Entenda a relação entre o RenovaBio e o etanol
04-02-2026

Política Nacional de Biocombustíveis, mais conhecida como RenovaBio, está transformando o papel do etanol no mercado de energia. O programa, instituído pela Lei nº 13.576/2017, foi criado para cumprir os compromissos do Acordo de Paris e, além de promover a descarbonização e expandir a produção de biocombustíveis, o RenovaBio também assegura a previsibilidade para o mercado. 
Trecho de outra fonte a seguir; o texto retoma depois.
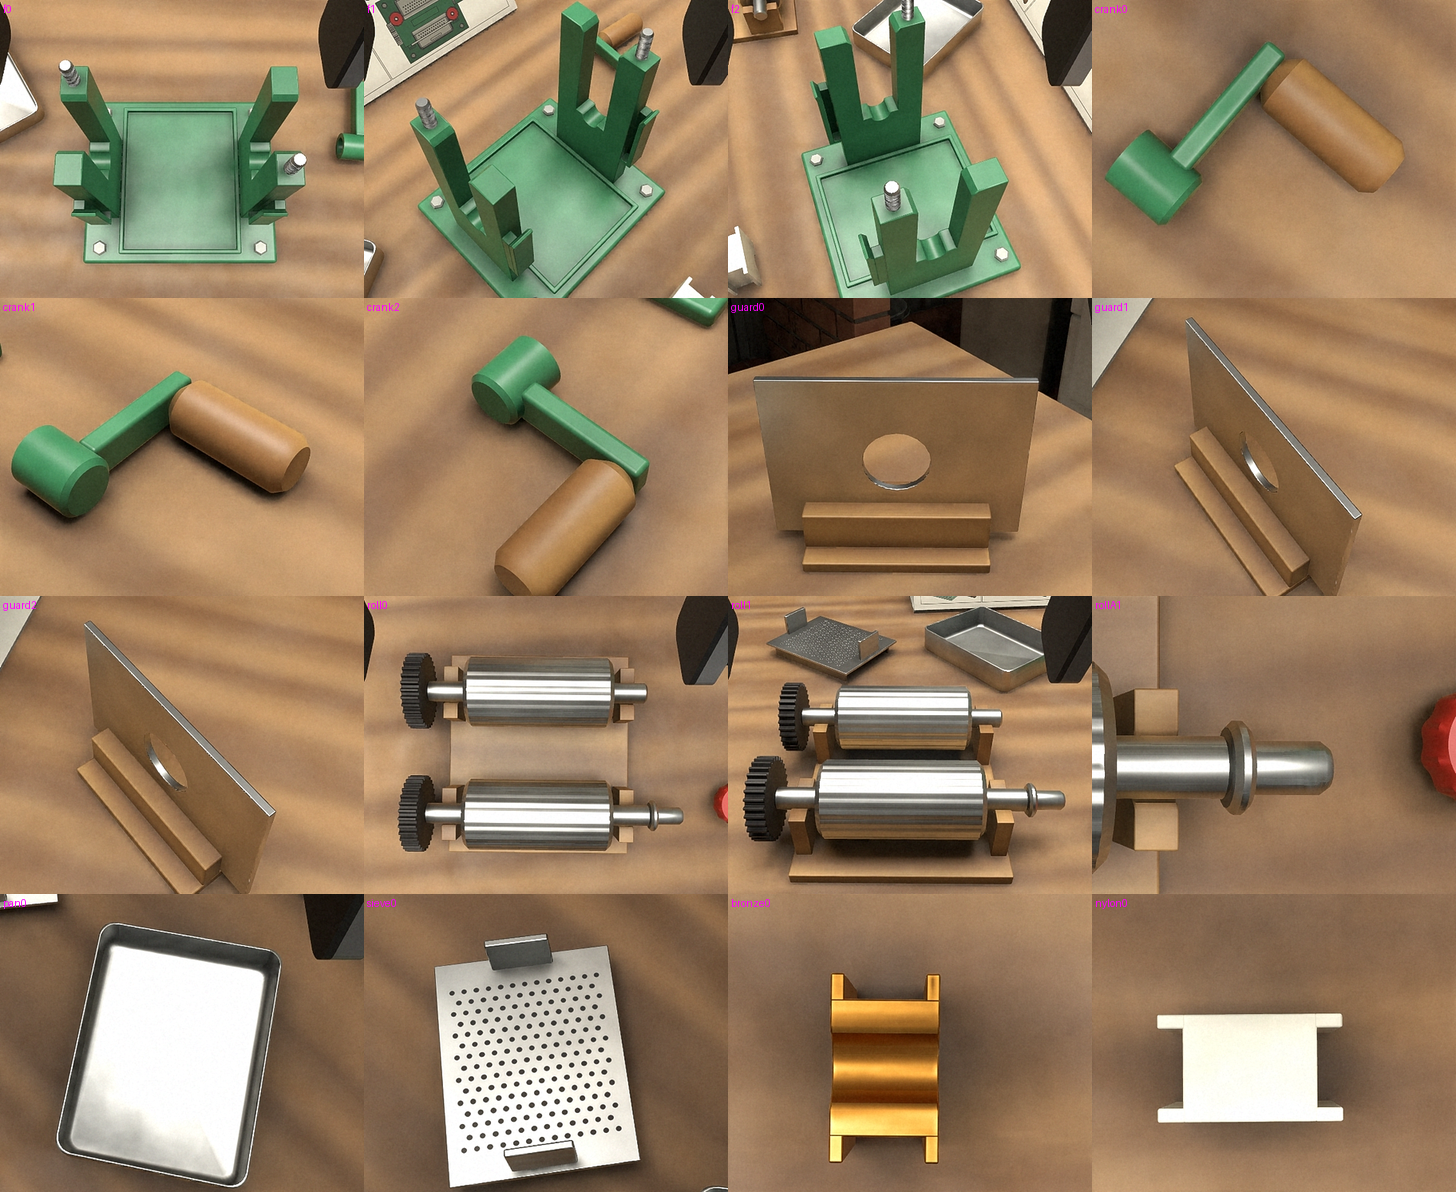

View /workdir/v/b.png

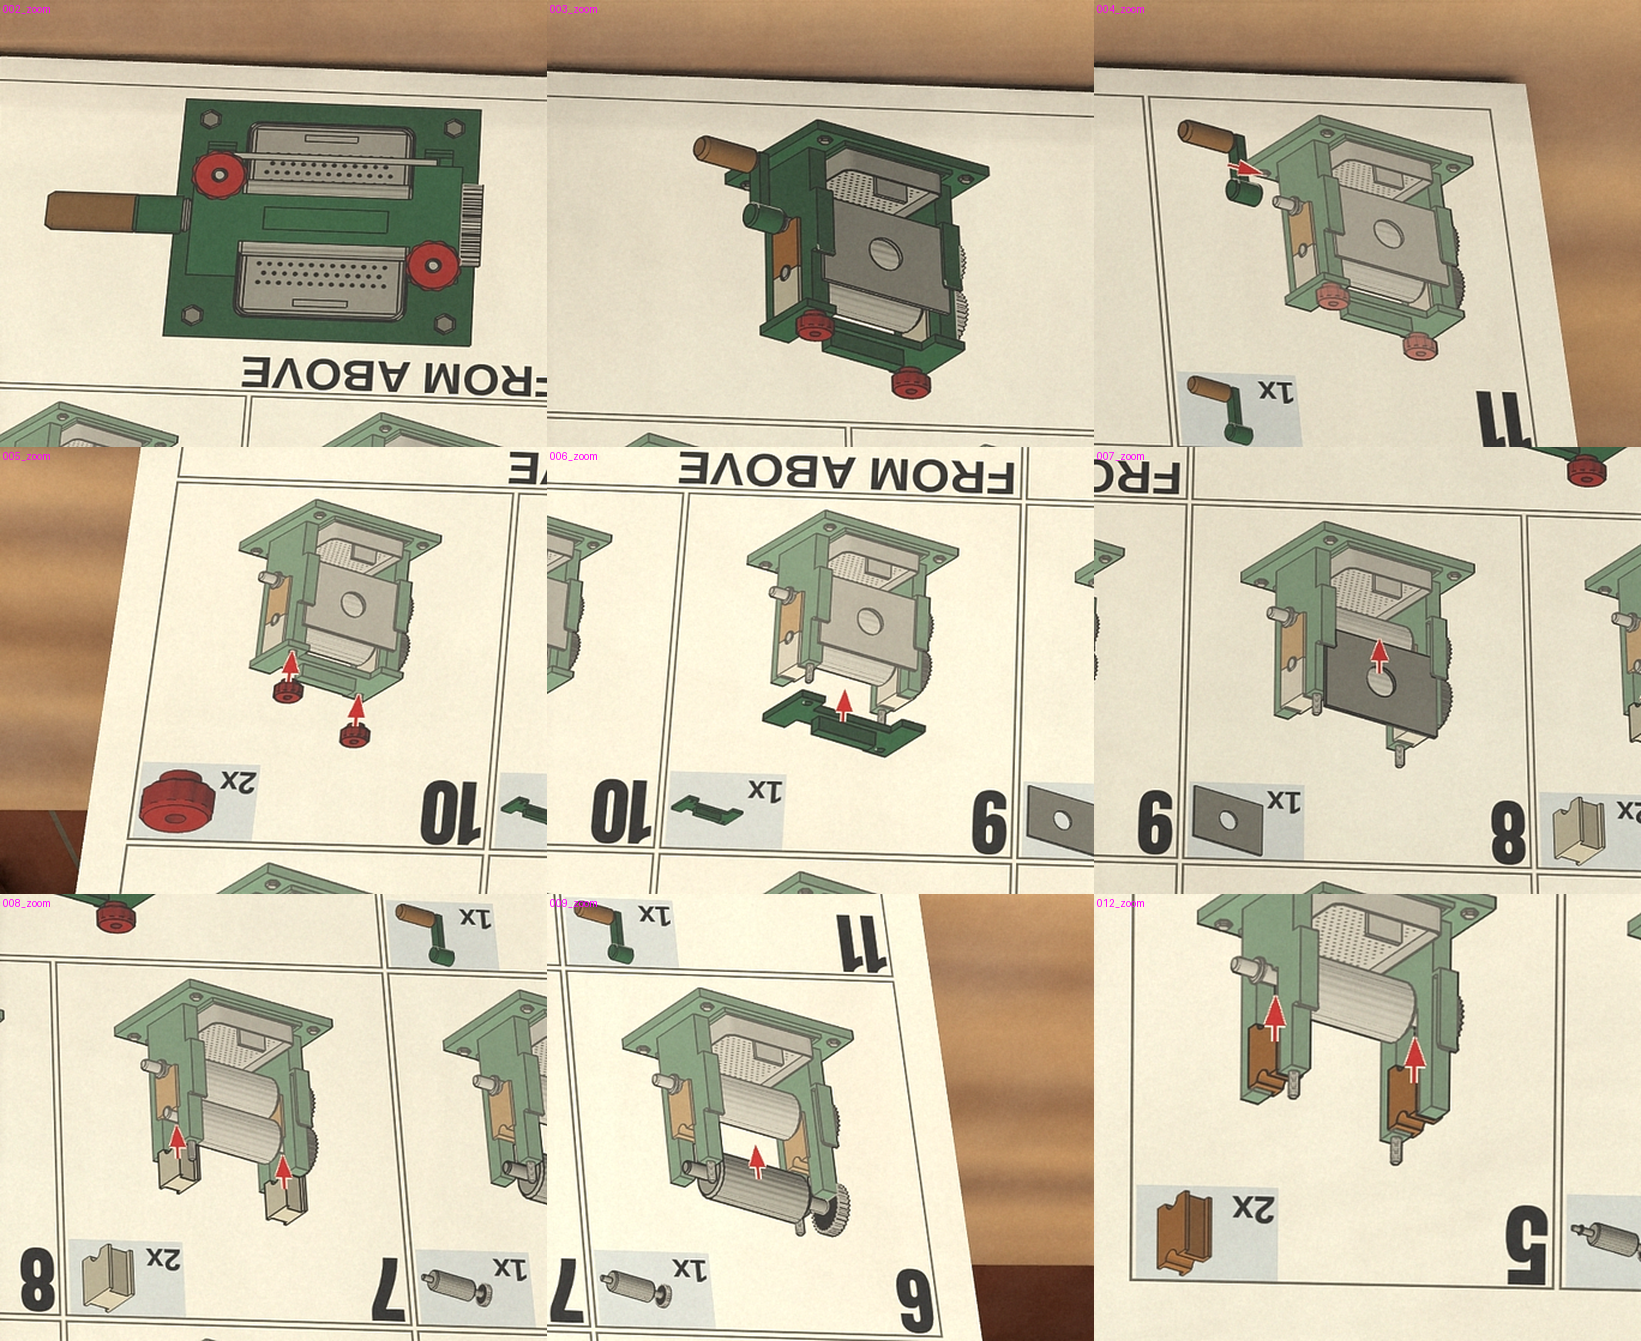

Como o RenovaBio funciona?

RenovaBio conta com três eixos: 

1) Metas de descarbonização:

Anualmente, o governo estabelece metas de redução de emissões para as distribuidoras de combustíveis.

2) Certificação da produção de biocombustíveis:

Os produtores de biocombustíveis passam por uma auditoria, que mede notas de eficiência energético-ambiental. Quanto mais limpo o processo, mais alta é a nota, que é multiplicada pelo volume de biocombustível comercializado. Esta etapa também resulta na quantidade de CBIOs que determinado produtor poderá emitir e vender.

3) Crédito de descarbonização (CBIO): 

O CBIO é o ativo financeiro do programa. Cada CBIO equivale a uma tonelada de gás carbônico (CO2)  que deixou de ser emitida na atmosfera. São os CBIOs que garantem a previsibilidade do mercado, uma vez que as distribuidoras de combustíveis fósseis são obrigadas a adquirí-los. Além disso, os créditos podem ser comprados na bolsa de valores, tanto por pessoas físicas quanto jurídicas, para que suas emissões de CO2 sejam neutralizadas e metas sejam cumpridas. 

Vantagens do RenovaBio

RenovaBio representa vantagens para diversos setores. Em relação ao meio ambiente, o programa é essencial para reduzir as emissões de gás carbônico, já que o etanol emite até 90% menos CO2 na atmosfera do que a gasolina. A redução da concentração de gases poluentes é essencial para conter os avanços do aquecimento global. 

Do ponto de vista econômico, o RenovaBio se destaca pelo CBIO, que permite uma nova fonte de renda para as usinas de biocombustíveis. Além disso, a previsibilidade do programa, garantida pelos créditos de descarbonização, dá a segurança necessária ao mercado para que sejam realizados mais investimentos no setor. Esses investimentos proporcionam maior desenvolvimento socioeconômico nas cidades onde as usinas estão localizadas. Além disso, o programa atrai investimentos de tecnologia e pesquisa para uma maior eficiência. 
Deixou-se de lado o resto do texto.